98. “Fuhrmann Henschel”
Play in five acts by Gerhart Hauptmann
Performance at the Deutsches Theater, Berlin
Gerhart Hauptmann's mature art has transformed an everyday, almost uninteresting event into a drama that we follow from act to act with ever-increasing devotion and which, despite the apparent indifference of the subject matter, leaves us with the feeling that we have made a new experience of what is called human destiny. Hauptmann's art definitely has something that points to the artist's delicate hands. Hauptmann does not know a rough grasping and shaping of people and actions so that they correspond to the artist's intention. Hauptmann does not know the Shakespearean way of always doing violence to things in order to bring them into the dramatic framework. He obviously loves the things he treats too much for that. He sees their form, their life with the finest artistic sense. The simple, plain truth of the facts is revealed to his inquiring gaze, his feelings resting selflessly on the objects; and when he places this simple, plain truth in front of people, only then do they realize how wrong and false they themselves see the same facts.
The carter Henschel lives in a Silesian seaside resort in the 1960s. He is a well-behaved, honest man, up to his job, loved by his servants and the townspeople. But he is weak-willed and not very clever towards the people who take advantage of his weakness. The maid Hanne also lives in his house. She is a person who will not shy away from any criminal act if it can lead her to seize control of Henschel's house. Henschel's wife is ill and soon dies. The child Henschel has by this woman also dies. While all this is happening, Hanne catches the carter in her nets. He marries her, despite having promised his dying wife that he would never do so. The way Hanne behaves gives rise to the justified suspicion in the village that the first wife and her child have been taken away from her. She betrays the good Henschel with a waiter. The way in which the poor man is informed of his second wife's infidelity by his acquaintances at the inn and how he is driven to despair and voluntary death when he is certain is of unspeakable dramatic effect in Hauptmann's portrayal.
We are dealing with simple, undifferentiated people and with a plot that follows perfectly straight lines. Only an artist like Gerhart Hauptmann, who sees simplicity in its greatness because he sees it in its truth, can show how shocking such people and such actions can be. Just let a moralizing or idealizing poet come across the same material: it would be a runaway hit.

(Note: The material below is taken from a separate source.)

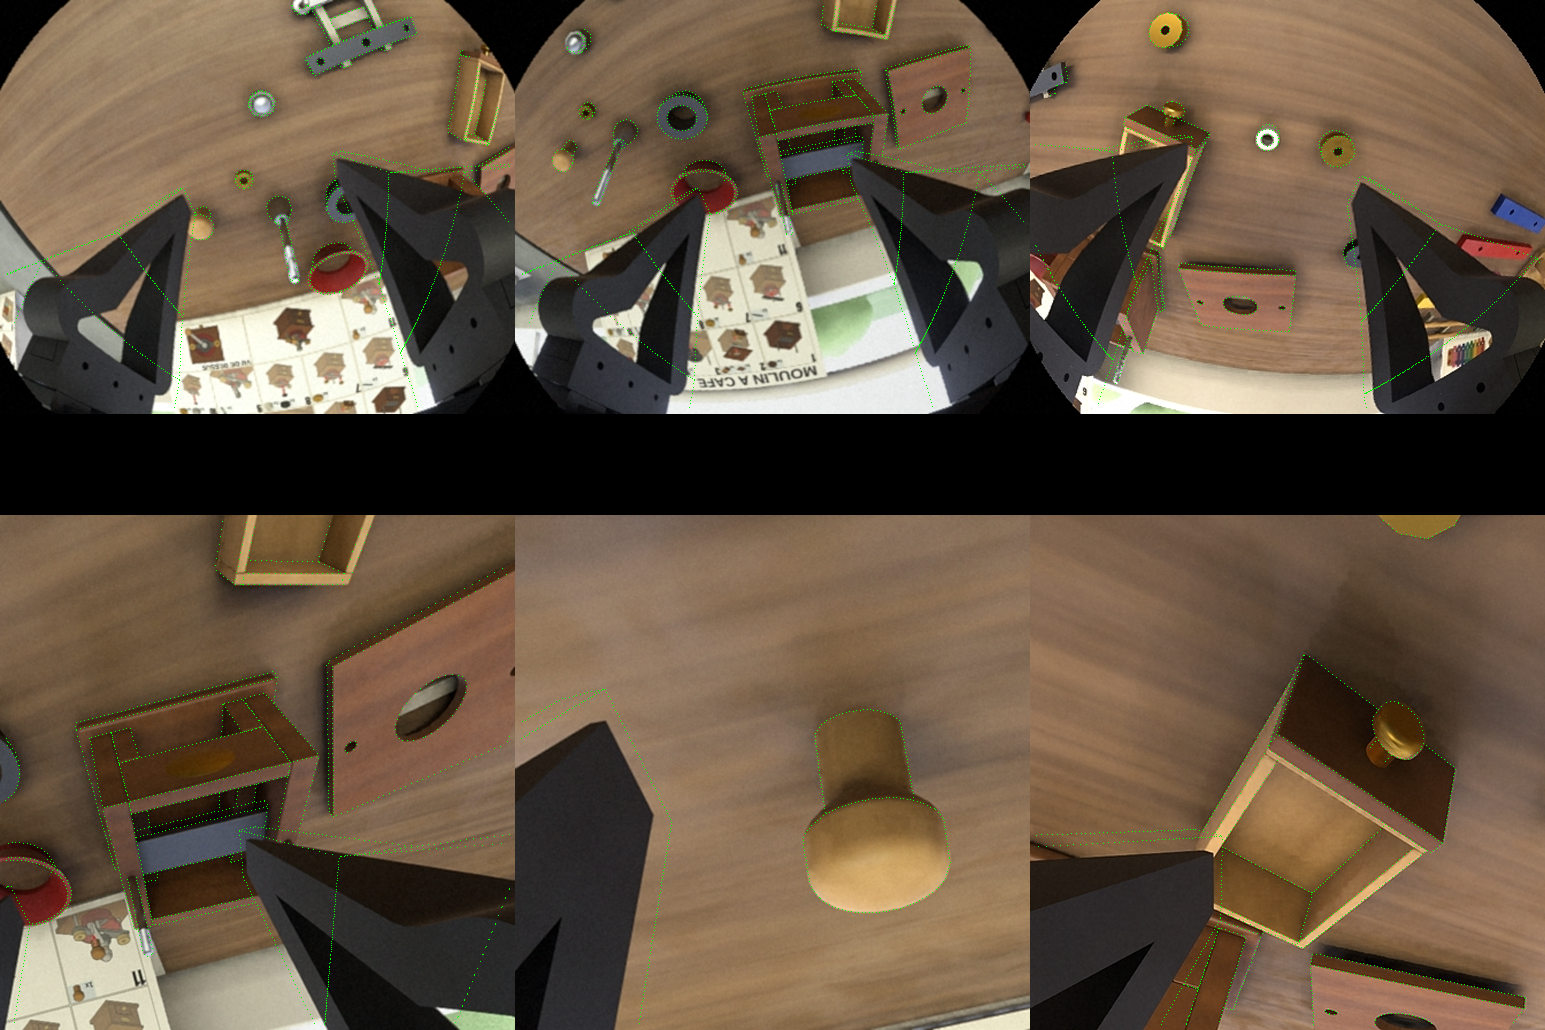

There is a feminine trait in Hauptmann's poetic talent. It has been noted that in the course of their married life, women gradually adopt a handwriting that becomes more and more similar to that of their husband. So it is with Hauptmann's dramatic style. It becomes more and more similar to the features in which nature creates. Compare this development with that of Schiller, for example. The latter is increasingly searching for an artistic style, for a mode of creation with higher laws than those found in nature. Schiller is the male poet who wants to create style; Hauptmann is the female genius who waits until she has conceived what she is to give birth to. I am not speaking in Schiller's favor, nor do I want to say anything to Hauptmann's disadvantage. For perhaps poetry is a feminine expression of the psyche and only philosophy the outflow of the truly masculine. Then poets with masculine traits would only really be philosophical natures who express themselves through the medium of poetry. And perhaps Hauptmann's poetry only appears so unphilosophical because he is a real poet!
The performance at the Deutsches Theater is worthy of recognition in every respect. The direction was up to the style of the work and the actors gave exemplary performances. The only thing one could do would be to copy out the note to say a word of praise for each name, if one did not want to do injustice to the other by mentioning one. But Rudolf Rittner (Fuhrmann Henschel) and Else Lehmann (Hanne) must be mentioned, because they solved the two most difficult tasks in the best possible way.